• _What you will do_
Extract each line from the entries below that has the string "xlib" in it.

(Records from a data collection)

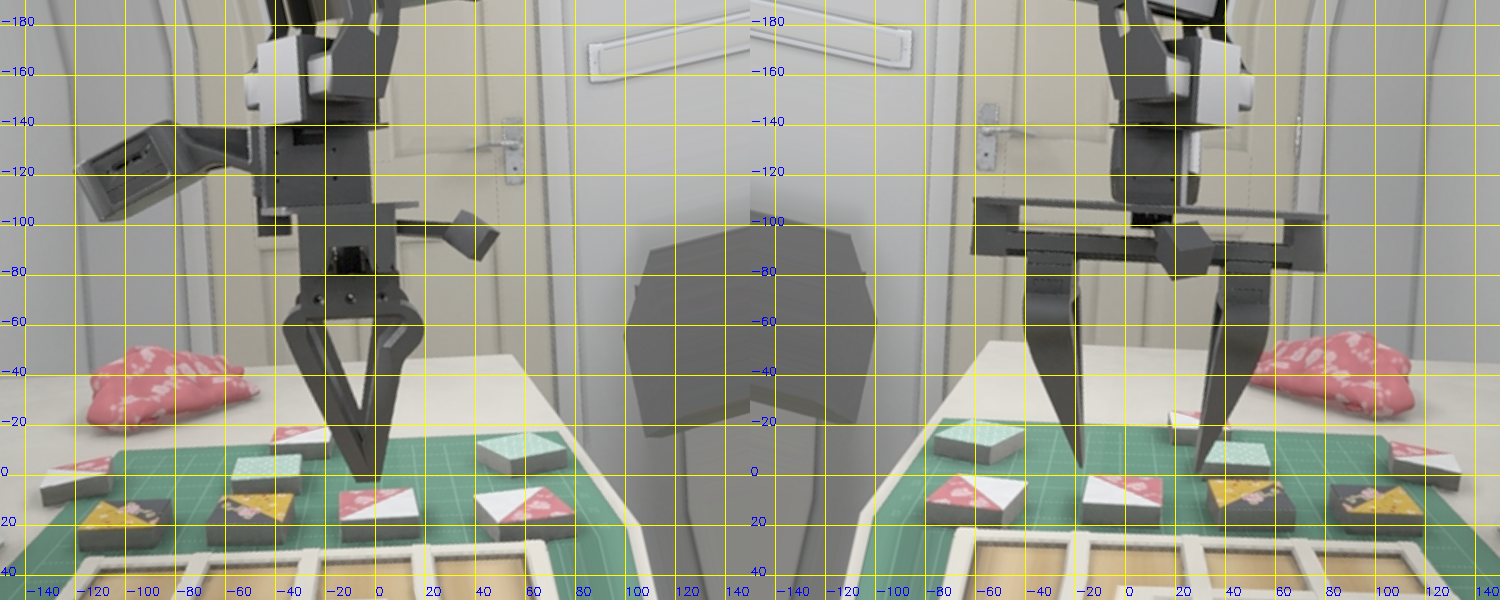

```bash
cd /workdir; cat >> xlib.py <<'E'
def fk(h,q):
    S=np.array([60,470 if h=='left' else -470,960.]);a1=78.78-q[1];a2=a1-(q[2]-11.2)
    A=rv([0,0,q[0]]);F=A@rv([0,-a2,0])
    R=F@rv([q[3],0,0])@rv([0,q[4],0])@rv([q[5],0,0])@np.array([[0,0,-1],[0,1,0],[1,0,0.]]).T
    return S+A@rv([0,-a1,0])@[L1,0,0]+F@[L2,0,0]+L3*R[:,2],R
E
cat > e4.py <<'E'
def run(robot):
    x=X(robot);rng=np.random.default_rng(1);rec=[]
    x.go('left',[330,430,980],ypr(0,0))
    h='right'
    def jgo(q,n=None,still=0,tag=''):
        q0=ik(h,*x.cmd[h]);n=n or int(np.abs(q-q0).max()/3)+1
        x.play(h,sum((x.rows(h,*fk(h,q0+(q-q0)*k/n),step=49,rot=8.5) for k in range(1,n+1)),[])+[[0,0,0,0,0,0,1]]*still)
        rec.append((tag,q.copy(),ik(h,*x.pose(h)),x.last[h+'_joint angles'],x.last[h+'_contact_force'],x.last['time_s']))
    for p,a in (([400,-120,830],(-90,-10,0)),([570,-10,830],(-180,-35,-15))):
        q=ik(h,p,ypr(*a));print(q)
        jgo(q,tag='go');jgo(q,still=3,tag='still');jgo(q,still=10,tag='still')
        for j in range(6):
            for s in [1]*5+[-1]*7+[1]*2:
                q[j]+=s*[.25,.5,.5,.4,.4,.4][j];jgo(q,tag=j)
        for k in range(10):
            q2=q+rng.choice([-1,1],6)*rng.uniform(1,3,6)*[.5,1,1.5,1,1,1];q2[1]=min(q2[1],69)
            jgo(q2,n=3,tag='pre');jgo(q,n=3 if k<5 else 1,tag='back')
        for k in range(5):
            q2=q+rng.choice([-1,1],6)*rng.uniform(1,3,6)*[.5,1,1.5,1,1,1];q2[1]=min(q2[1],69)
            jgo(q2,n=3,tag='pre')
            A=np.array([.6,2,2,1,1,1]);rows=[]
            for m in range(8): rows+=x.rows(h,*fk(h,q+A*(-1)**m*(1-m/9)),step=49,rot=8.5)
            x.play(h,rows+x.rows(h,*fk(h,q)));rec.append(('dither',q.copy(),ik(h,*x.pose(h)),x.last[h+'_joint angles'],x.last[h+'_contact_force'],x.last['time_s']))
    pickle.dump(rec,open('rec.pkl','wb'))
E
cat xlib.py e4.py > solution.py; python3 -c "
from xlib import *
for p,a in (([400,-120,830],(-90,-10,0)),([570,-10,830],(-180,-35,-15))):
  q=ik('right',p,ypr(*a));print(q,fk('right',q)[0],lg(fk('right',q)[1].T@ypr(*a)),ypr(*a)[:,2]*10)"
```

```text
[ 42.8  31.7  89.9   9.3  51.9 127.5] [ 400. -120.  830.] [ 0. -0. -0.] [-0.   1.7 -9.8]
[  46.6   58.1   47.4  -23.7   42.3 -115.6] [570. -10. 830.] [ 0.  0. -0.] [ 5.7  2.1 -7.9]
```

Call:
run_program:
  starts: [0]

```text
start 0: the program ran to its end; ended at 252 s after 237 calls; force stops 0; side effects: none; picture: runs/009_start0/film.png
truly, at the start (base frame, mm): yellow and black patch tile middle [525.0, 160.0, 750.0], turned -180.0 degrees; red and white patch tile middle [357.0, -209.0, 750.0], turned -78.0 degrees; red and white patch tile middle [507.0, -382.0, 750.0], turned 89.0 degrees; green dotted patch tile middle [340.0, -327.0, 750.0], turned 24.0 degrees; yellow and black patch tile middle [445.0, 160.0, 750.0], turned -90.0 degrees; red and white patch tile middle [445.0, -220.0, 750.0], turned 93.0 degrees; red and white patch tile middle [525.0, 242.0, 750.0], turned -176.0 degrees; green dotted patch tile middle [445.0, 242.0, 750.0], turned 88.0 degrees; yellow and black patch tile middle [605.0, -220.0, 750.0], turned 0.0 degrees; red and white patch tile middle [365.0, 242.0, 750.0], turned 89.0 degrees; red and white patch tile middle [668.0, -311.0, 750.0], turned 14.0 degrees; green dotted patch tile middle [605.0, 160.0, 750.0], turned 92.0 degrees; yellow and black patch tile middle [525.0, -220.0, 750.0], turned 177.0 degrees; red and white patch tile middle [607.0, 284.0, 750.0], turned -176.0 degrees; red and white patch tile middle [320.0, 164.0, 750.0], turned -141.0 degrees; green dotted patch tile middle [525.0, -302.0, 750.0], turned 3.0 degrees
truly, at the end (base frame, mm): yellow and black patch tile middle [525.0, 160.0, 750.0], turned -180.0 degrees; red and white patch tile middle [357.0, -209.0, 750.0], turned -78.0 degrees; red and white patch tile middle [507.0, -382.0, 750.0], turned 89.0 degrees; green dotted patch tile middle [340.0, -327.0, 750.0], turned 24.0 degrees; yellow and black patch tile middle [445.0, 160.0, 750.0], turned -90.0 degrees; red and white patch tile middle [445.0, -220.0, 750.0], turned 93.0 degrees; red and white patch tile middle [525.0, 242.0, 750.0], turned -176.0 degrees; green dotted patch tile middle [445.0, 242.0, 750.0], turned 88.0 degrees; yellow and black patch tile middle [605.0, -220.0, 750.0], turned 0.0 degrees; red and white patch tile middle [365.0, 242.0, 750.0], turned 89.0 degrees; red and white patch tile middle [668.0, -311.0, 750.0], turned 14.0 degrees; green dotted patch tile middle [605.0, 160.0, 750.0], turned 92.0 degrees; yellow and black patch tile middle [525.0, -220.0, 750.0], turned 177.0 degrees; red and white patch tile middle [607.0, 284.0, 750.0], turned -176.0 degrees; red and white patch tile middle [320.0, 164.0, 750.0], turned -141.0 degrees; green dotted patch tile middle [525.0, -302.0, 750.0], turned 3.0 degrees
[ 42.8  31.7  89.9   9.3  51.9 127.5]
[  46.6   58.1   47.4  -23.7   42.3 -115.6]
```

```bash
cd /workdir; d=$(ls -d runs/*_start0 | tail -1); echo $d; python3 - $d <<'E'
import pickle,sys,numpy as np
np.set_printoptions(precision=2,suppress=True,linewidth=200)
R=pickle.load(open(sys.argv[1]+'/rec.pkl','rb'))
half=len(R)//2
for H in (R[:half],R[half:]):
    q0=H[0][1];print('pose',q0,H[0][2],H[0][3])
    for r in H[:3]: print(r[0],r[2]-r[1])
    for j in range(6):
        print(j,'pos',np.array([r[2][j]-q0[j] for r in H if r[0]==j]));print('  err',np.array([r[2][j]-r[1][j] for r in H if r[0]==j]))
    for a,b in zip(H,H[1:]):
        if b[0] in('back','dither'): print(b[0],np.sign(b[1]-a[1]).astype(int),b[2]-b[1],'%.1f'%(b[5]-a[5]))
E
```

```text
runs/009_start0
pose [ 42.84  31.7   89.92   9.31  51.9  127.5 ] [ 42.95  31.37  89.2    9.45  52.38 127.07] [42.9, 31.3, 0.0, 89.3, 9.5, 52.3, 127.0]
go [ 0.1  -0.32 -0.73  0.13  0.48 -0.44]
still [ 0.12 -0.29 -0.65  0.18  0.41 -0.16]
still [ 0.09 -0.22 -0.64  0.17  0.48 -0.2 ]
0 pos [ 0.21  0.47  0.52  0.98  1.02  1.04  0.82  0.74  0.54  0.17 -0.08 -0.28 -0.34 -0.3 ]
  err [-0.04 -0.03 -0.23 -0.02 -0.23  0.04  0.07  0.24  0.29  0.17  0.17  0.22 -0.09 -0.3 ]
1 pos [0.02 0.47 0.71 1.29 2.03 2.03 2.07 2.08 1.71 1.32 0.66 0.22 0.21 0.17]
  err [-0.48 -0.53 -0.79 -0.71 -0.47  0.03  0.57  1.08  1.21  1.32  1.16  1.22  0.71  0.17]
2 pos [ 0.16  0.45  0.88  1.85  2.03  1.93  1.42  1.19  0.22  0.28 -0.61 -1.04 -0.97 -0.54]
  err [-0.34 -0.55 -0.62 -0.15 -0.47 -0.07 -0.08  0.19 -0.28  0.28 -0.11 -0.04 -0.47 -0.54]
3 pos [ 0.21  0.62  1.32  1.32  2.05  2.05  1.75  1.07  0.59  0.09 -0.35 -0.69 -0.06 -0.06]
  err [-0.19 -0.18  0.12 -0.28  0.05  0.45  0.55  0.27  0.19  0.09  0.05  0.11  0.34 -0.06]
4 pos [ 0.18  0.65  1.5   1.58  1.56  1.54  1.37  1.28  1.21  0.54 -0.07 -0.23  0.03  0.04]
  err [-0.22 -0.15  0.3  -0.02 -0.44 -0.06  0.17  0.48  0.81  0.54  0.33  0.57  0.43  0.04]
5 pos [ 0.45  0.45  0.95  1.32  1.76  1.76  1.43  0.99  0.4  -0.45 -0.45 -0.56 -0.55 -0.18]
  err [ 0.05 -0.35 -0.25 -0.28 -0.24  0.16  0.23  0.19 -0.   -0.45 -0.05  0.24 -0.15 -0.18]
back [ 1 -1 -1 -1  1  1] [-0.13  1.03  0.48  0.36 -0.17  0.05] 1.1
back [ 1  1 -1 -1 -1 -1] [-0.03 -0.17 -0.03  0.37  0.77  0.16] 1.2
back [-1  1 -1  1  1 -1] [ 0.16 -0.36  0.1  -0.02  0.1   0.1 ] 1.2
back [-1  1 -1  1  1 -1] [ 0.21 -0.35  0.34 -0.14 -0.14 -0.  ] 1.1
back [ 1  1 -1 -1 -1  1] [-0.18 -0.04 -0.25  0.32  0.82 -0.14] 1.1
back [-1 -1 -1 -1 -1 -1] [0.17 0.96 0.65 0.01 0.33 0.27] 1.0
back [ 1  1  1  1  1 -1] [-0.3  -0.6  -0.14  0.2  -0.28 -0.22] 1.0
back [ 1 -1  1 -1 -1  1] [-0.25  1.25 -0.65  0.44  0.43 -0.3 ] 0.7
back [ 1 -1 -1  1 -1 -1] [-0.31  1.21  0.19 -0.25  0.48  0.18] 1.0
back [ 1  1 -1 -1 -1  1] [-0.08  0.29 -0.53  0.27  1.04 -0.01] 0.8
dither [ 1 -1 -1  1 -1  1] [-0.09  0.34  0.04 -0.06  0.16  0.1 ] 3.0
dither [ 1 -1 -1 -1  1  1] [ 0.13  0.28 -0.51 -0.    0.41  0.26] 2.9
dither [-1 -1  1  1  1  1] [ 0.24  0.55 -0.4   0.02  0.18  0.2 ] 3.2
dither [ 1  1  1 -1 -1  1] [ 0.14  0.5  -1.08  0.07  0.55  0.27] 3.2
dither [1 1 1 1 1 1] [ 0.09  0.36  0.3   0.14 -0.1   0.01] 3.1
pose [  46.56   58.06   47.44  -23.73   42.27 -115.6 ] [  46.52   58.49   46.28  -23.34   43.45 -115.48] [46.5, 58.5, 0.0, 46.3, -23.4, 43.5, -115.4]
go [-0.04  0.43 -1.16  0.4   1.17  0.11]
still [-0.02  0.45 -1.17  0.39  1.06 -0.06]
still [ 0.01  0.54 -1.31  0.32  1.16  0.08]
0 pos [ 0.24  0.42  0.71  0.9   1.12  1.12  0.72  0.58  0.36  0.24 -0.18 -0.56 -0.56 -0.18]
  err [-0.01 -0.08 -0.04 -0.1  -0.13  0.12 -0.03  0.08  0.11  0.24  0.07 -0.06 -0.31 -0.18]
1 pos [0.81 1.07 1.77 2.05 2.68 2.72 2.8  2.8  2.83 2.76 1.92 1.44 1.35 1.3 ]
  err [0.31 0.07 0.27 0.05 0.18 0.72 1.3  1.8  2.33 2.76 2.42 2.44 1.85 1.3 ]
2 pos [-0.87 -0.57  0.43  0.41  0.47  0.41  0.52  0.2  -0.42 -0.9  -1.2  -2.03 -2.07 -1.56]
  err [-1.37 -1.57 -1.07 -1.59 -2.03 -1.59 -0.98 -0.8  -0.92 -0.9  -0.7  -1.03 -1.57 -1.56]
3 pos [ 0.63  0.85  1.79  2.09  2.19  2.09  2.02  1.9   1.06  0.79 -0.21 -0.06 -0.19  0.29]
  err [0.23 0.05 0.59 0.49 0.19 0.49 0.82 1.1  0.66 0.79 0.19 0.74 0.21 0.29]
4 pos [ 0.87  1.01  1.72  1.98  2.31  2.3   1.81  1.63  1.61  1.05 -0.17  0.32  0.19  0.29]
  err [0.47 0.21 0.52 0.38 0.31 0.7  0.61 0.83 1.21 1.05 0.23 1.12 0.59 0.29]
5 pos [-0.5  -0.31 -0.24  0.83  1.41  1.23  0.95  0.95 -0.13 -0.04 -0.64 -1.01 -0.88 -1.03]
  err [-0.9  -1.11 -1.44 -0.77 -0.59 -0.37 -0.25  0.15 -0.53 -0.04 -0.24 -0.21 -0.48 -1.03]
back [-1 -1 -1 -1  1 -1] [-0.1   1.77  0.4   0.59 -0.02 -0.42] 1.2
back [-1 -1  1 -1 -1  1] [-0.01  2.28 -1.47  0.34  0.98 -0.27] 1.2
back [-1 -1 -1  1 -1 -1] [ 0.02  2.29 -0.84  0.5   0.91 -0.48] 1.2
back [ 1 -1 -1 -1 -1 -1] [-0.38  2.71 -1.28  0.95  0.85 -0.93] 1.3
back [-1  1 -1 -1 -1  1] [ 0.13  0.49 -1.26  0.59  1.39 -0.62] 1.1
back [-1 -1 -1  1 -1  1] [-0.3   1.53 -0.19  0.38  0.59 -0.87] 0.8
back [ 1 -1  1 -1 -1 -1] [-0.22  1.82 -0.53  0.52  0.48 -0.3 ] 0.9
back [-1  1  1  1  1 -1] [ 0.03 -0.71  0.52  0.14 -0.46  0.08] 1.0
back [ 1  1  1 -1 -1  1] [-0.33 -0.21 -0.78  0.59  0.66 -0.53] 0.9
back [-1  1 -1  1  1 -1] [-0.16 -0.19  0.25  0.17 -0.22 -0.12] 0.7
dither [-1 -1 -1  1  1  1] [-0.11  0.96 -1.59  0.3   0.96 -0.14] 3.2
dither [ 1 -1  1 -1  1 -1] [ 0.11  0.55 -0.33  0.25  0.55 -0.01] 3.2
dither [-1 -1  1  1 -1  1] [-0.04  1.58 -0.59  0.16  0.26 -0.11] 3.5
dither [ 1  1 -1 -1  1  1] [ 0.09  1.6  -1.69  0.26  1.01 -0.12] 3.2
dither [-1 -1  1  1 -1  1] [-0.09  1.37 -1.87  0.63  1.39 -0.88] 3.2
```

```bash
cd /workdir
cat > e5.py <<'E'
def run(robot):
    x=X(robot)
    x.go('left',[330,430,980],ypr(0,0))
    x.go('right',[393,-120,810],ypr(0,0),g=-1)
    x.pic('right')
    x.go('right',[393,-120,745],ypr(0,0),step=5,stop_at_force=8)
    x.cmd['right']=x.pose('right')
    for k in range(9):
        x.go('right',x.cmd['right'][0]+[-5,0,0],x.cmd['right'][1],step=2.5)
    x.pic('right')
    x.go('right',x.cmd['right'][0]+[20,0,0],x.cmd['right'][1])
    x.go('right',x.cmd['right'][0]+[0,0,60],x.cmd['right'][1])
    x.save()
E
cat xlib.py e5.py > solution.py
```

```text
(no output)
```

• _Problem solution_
cd /workdir; cat >> xlib.py <<'E'
cat xlib.py e4.py > solution.py; python3 -c "
from xlib import *
cat xlib.py e5.py > solution.py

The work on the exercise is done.